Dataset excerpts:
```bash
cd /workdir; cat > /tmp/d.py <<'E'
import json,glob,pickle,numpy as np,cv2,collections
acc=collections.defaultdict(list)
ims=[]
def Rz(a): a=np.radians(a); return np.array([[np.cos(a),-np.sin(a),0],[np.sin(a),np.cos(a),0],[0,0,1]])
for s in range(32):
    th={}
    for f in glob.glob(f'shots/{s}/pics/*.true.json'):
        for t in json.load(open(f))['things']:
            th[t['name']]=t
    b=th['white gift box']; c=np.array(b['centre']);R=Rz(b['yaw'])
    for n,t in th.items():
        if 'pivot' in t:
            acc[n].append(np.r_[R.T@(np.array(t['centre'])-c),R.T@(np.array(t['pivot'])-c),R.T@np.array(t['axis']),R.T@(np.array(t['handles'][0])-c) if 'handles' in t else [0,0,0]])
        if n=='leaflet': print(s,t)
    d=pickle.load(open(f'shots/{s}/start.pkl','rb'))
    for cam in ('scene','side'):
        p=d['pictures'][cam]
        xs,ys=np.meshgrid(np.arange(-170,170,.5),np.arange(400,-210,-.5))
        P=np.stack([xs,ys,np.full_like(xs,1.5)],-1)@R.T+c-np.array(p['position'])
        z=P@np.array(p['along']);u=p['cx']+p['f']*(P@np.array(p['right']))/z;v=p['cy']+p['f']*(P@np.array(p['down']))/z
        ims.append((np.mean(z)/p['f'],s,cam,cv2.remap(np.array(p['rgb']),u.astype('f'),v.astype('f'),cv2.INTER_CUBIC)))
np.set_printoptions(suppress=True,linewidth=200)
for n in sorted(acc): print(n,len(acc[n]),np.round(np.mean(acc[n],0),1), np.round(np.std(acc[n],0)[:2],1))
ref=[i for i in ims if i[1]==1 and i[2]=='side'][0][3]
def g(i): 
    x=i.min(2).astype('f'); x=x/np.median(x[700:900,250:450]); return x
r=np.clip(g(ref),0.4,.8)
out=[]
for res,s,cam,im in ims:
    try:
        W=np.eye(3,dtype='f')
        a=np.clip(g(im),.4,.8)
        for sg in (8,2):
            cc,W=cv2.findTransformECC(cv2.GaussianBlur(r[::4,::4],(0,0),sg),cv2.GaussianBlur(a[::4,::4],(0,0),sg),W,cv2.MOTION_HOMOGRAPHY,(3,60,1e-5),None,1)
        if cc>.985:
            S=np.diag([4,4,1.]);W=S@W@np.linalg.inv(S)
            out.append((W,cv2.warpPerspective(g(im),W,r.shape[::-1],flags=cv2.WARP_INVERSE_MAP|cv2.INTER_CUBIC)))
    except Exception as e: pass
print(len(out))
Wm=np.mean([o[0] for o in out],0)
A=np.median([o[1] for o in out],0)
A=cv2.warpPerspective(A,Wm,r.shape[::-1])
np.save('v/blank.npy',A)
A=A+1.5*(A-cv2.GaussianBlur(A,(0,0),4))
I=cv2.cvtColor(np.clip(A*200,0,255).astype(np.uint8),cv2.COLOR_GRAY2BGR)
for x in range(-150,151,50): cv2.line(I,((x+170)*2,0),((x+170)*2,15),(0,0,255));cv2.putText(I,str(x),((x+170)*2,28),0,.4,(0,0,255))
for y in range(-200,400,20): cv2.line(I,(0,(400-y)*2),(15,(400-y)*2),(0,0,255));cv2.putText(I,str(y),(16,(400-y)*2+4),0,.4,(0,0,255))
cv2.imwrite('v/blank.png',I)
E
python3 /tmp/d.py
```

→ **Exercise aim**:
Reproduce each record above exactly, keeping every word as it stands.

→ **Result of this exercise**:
```bash
cd /workdir; cat > /tmp/d.py <<'E'
import json,glob,pickle,numpy as np,cv2,collections
acc=collections.defaultdict(list)
ims=[]
def Rz(a): a=np.radians(a); return np.array([[np.cos(a),-np.sin(a),0],[np.sin(a),np.cos(a),0],[0,0,1]])
for s in range(32):
    th={}
    for f in glob.glob(f'shots/{s}/pics/*.true.json'):
        for t in json.load(open(f))['things']:
            th[t['name']]=t
    b=th['white gift box']; c=np.array(b['centre']);R=Rz(b['yaw'])
    for n,t in th.items():
        if 'pivot' in t:
            acc[n].append(np.r_[R.T@(np.array(t['centre'])-c),R.T@(np.array(t['pivot'])-c),R.T@np.array(t['axis']),R.T@(np.array(t['handles'][0])-c) if 'handles' in t else [0,0,0]])
        if n=='leaflet': print(s,t)
    d=pickle.load(open(f'shots/{s}/start.pkl','rb'))
    for cam in ('scene','side'):
        p=d['pictures'][cam]
        xs,ys=np.meshgrid(np.arange(-170,170,.5),np.arange(400,-210,-.5))
        P=np.stack([xs,ys,np.full_like(xs,1.5)],-1)@R.T+c-np.array(p['position'])
        z=P@np.array(p['along']);u=p['cx']+p['f']*(P@np.array(p['right']))/z;v=p['cy']+p['f']*(P@np.array(p['down']))/z
        ims.append((np.mean(z)/p['f'],s,cam,cv2.remap(np.array(p['rgb']),u.astype('f'),v.astype('f'),cv2.INTER_CUBIC)))
np.set_printoptions(suppress=True,linewidth=200)
for n in sorted(acc): print(n,len(acc[n]),np.round(np.mean(acc[n],0),1), np.round(np.std(acc[n],0)[:2],1))
ref=[i for i in ims if i[1]==1 and i[2]=='side'][0][3]
def g(i): 
    x=i.min(2).astype('f'); x=x/np.median(x[700:900,250:450]); return x
r=np.clip(g(ref),0.4,.8)
out=[]
for res,s,cam,im in ims:
    try:
        W=np.eye(3,dtype='f')
        a=np.clip(g(im),.4,.8)
        for sg in (8,2):
            cc,W=cv2.findTransformECC(cv2.GaussianBlur(r[::4,::4],(0,0),sg),cv2.GaussianBlur(a[::4,::4],(0,0),sg),W,cv2.MOTION_HOMOGRAPHY,(3,60,1e-5),None,1)
        if cc>.985:
            S=np.diag([4,4,1.]);W=S@W@np.linalg.inv(S)
            out.append((W,cv2.warpPerspective(g(im),W,r.shape[::-1],flags=cv2.WARP_INVERSE_MAP|cv2.INTER_CUBIC)))
    except Exception as e: pass
print(len(out))
Wm=np.mean([o[0] for o in out],0)
A=np.median([o[1] for o in out],0)
A=cv2.warpPerspective(A,Wm,r.shape[::-1])
np.save('v/blank.npy',A)
A=A+1.5*(A-cv2.GaussianBlur(A,(0,0),4))
I=cv2.cvtColor(np.clip(A*200,0,255).astype(np.uint8),cv2.COLOR_GRAY2BGR)
for x in range(-150,151,50): cv2.line(I,((x+170)*2,0),((x+170)*2,15),(0,0,255));cv2.putText(I,str(x),((x+170)*2,28),0,.4,(0,0,255))
for y in range(-200,400,20): cv2.line(I,(0,(400-y)*2),(15,(400-y)*2),(0,0,255));cv2.putText(I,str(y),(16,(400-y)*2+4),0,.4,(0,0,255))
cv2.imwrite('v/blank.png',I)
E
python3 /tmp/d.py
```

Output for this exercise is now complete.